A discussão sobre a reforma da Previdência parte de premissas incompletas e que fazem com que o projeto em tramitação no Congresso, uma vez aprovado, tenha data de validade vencida.

O argumento sobre "a conta que não fecha" encontra razões facilmente mapeadas pelo IBGE (Instituto Brasileiro de Geografia e Estatística), que projeta até 2030 um crescimento de 6,9% da população em idade ativa e de 70,6% dos cidadãos acima de 65 anos, provavelmente aposentados e com expectativa de vida acima de 75 anos.
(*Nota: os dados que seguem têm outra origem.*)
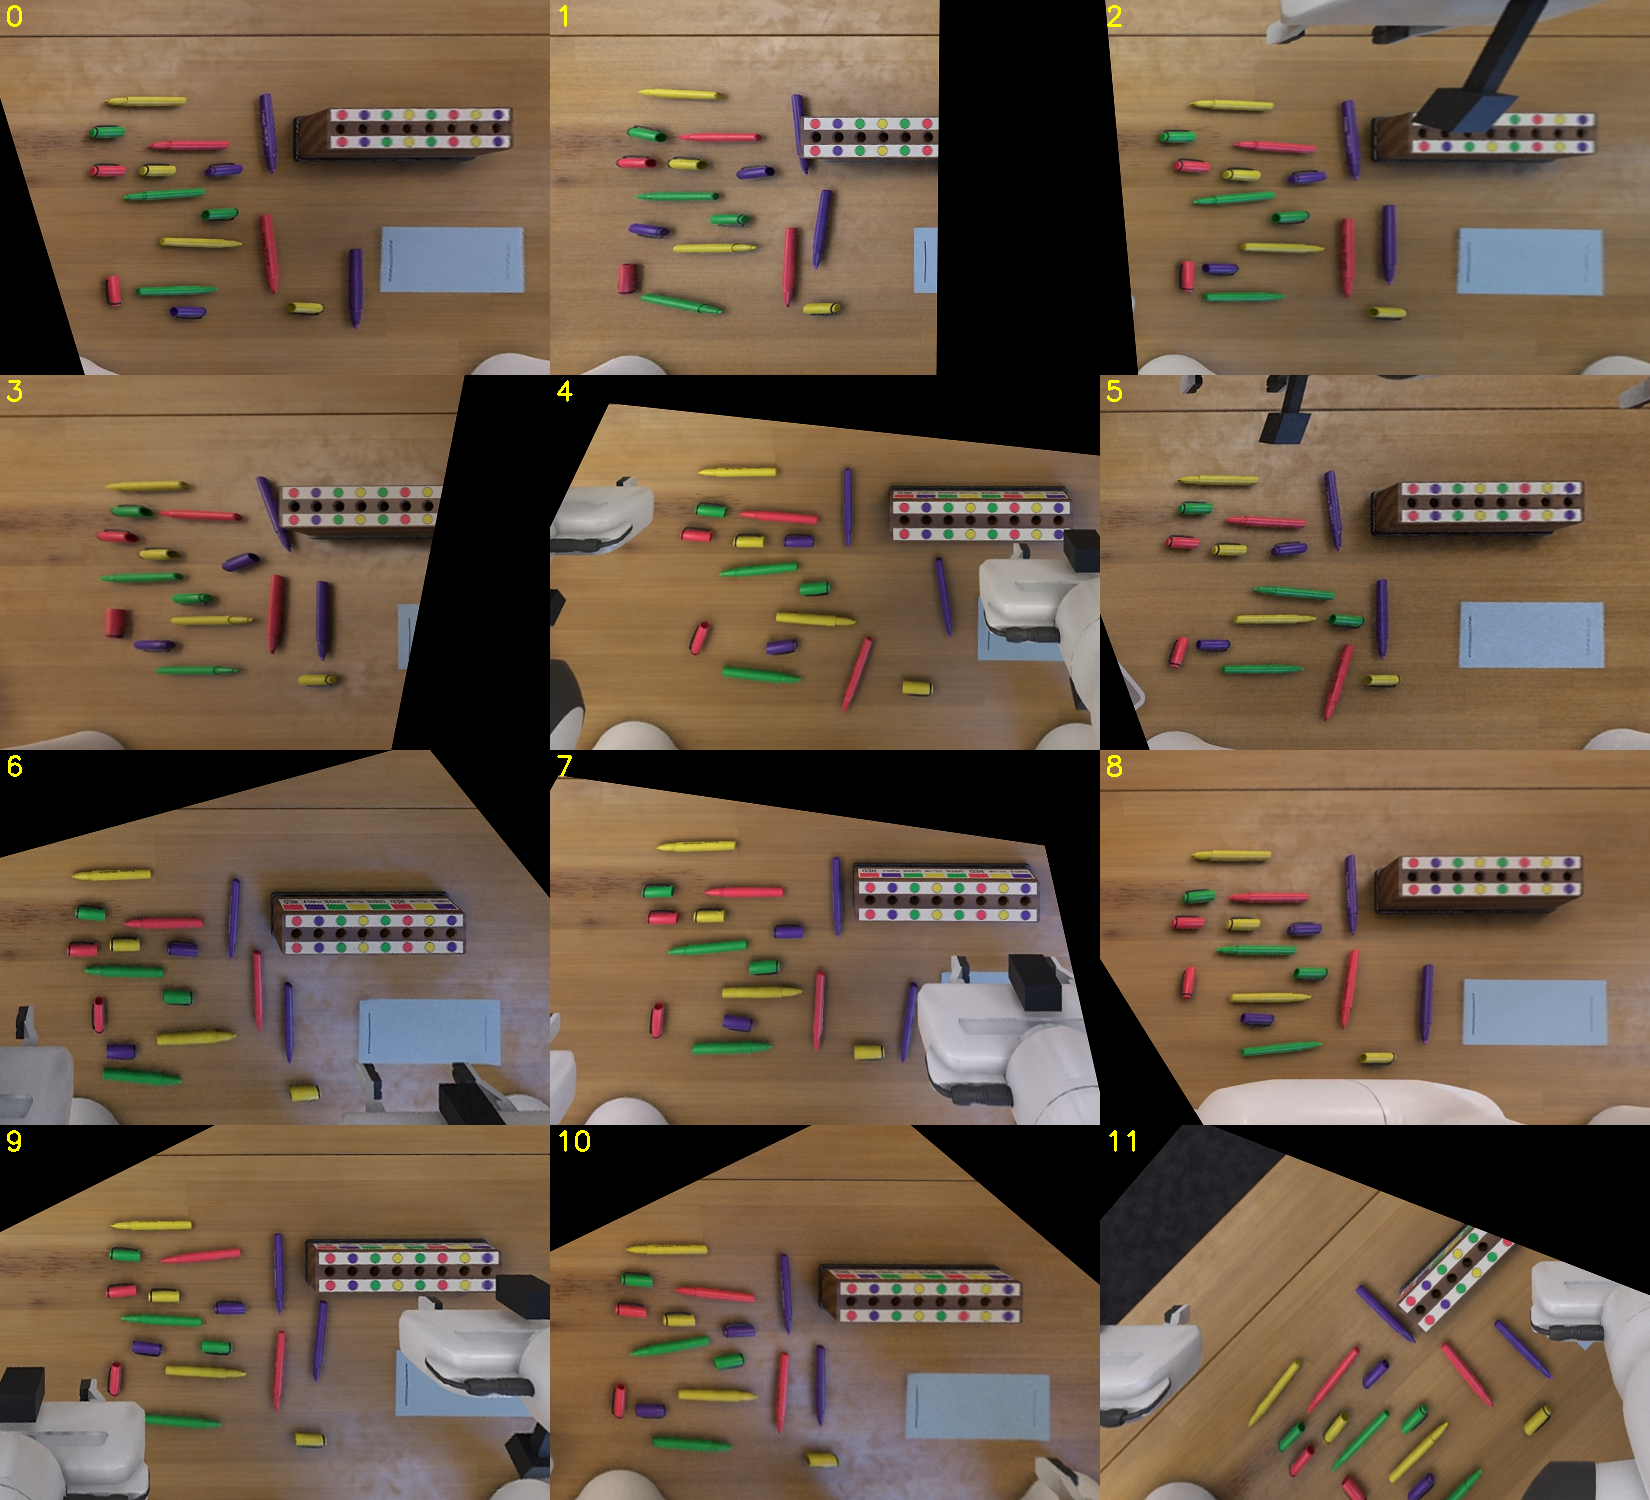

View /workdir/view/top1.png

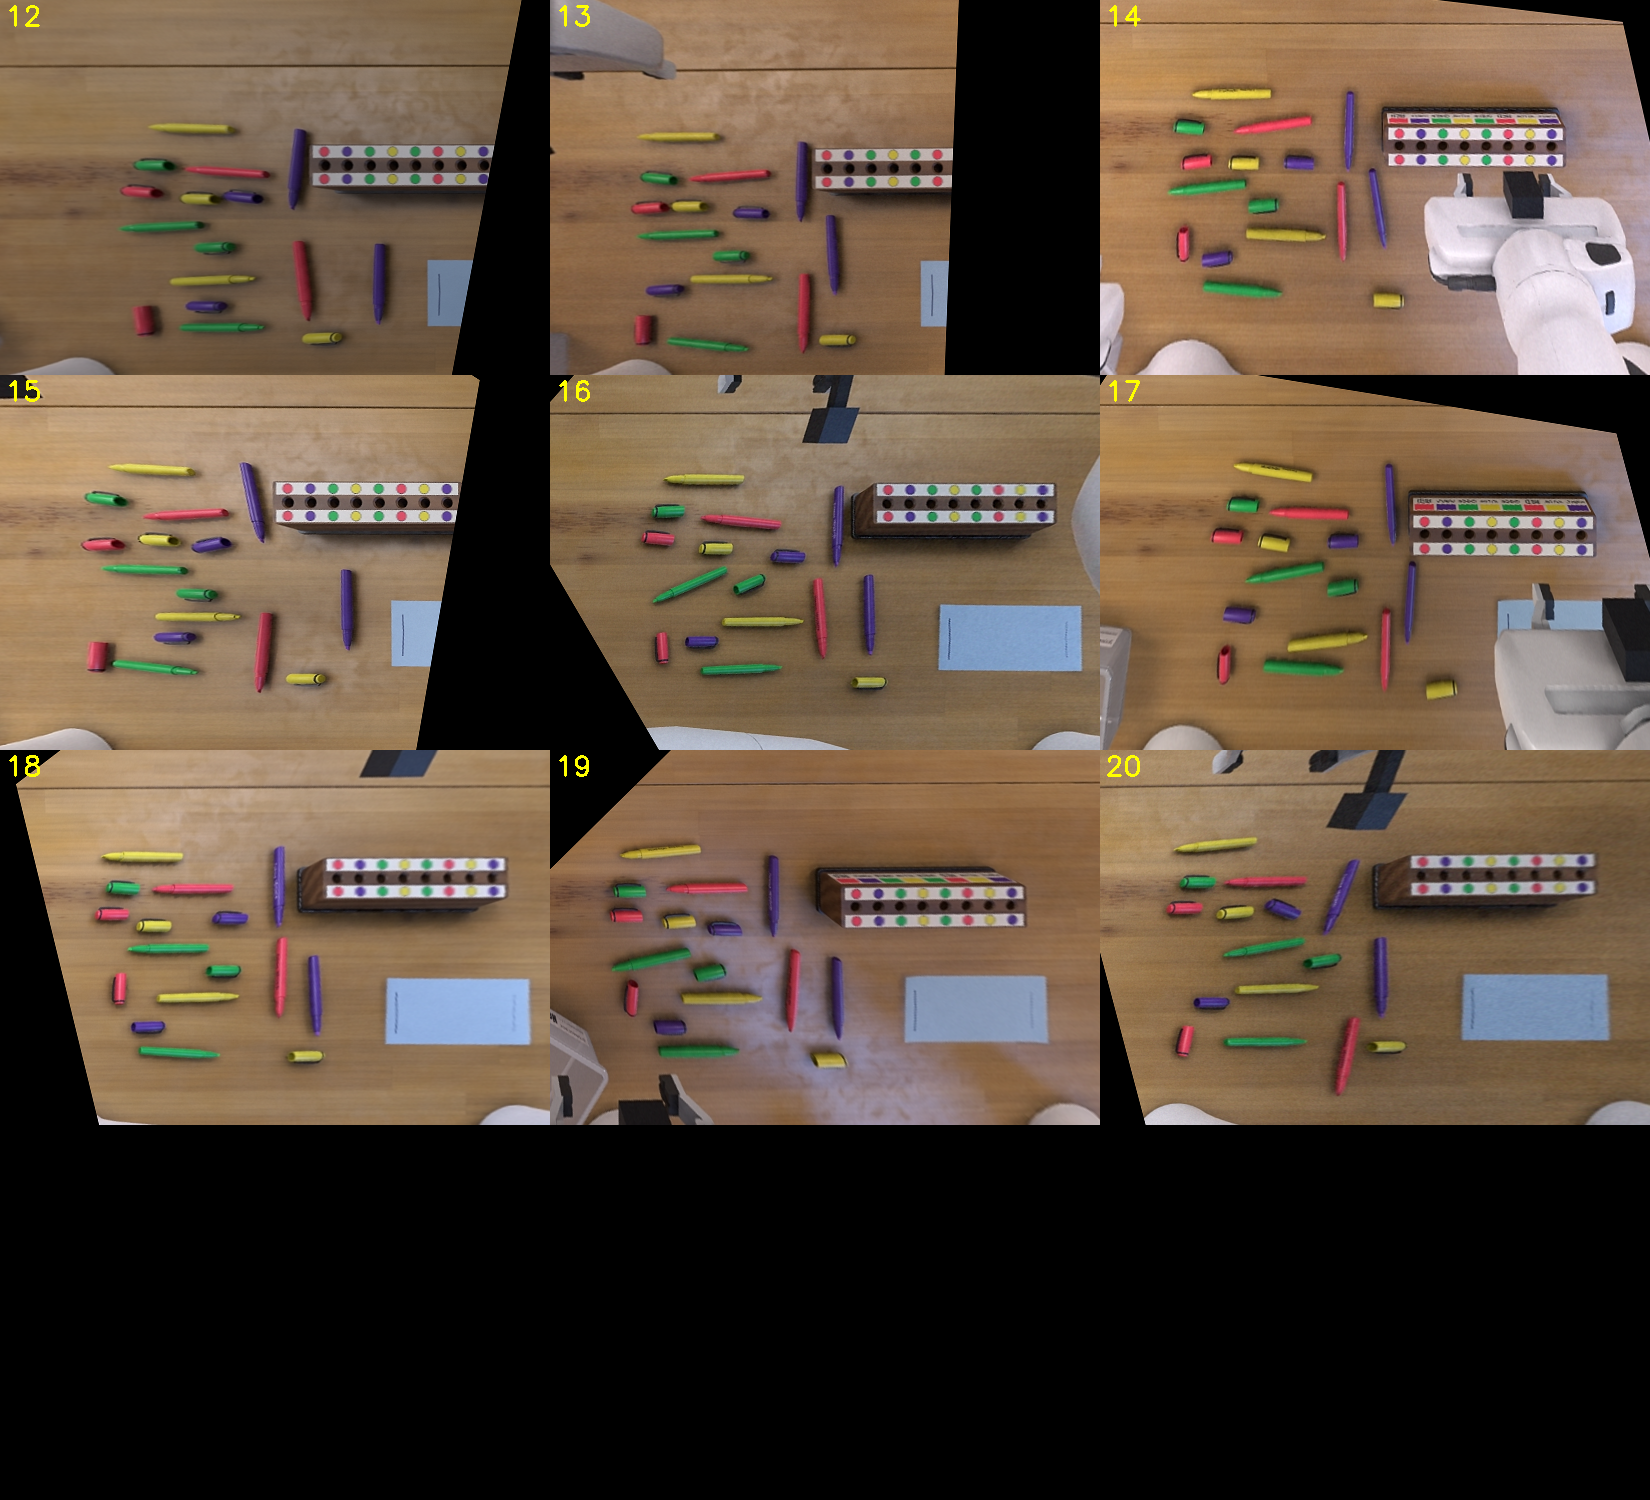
O índice de desemprego, de cerca de 13%, deverá se manter por algum tempo, pois as empresas se ajustaram para trabalhar com um contingente reduzido de trabalhadores. Custa caro contratar e mais ainda demitir.

Outro aspecto delicado é que não há garantia alguma de que pessoas de 50 anos encontrem emprego e contribuam por mais 15 anos. As empresas não declaram, mas sabemos que há preconceito na contratação de pessoas nessa faixa etária.

Contudo, as pessoas a favor ou contra a reforma esquecem-se, inocente ou propositalmente, de um aspecto que tornará os números ainda mais cruéis.

A produção industrial e os serviços estão sendo transformados pela automação, pela robótica e pela inteligência artificial, aumentando a produção na mesma intensidade da redução do emprego para as pessoas em idade ativa, afetando todas as faixas etárias.

Precisamos nos preparar para trabalhar ao lado de sistemas, de robôs e de chatbots (programas que simulam um atendimento humano), não somente em atividades com mão de obra intensiva e rotinas repetitivas, mas em uma ampla gama de atividades ligadas aos serviços, tais como rotinas de advogados, de médicos e de professores.

Profissões inimagináveis hoje serão criadas, e a relação com o trabalho será transformada.

A saída para a Previdência deverá passar por uma reforma tributária ampla, na qual a tecnologia que substituirá a mão de obra deverá colaborar na manutenção de pessoas sem empregos.

O governo deverá administrar políticas públicas que garantam um programa de renda mínima para a população, e o modelo atual de Previdência pública deverá ser adaptado a um sistema misto e opcional.

Para prepararmos as próximas gerações, a escola precisará educar os jovens em temas como gestão financeira e empreendedorismo. Em um mundo com carência de empregos, a geração de renda poderá ser realizada por outros caminhos além da carteira assinada.

As pessoas precisarão aprender a gerir seus recursos de forma independente, em uma atitude madura e responsável, cuidando cada um de sua própria Previdência e se desvinculando dessa relação de dependência do governo. O mesmo vale para quem está no meio do caminho, independentemente da idade.

Outro caminho implicará a identificação de critérios que definam quem receberá ou não aposentadoria. A renda e o patrimônio determinarão o quanto caberá a cada um. Quem tem mais receberá menos.

Ao final, para alguns não haverá nada a receber, pois não precisarão ou não terão feito tal opção. Para muitos, a gestão pública da Previdência será parte de toda a vida. A questão é: como garantir isso?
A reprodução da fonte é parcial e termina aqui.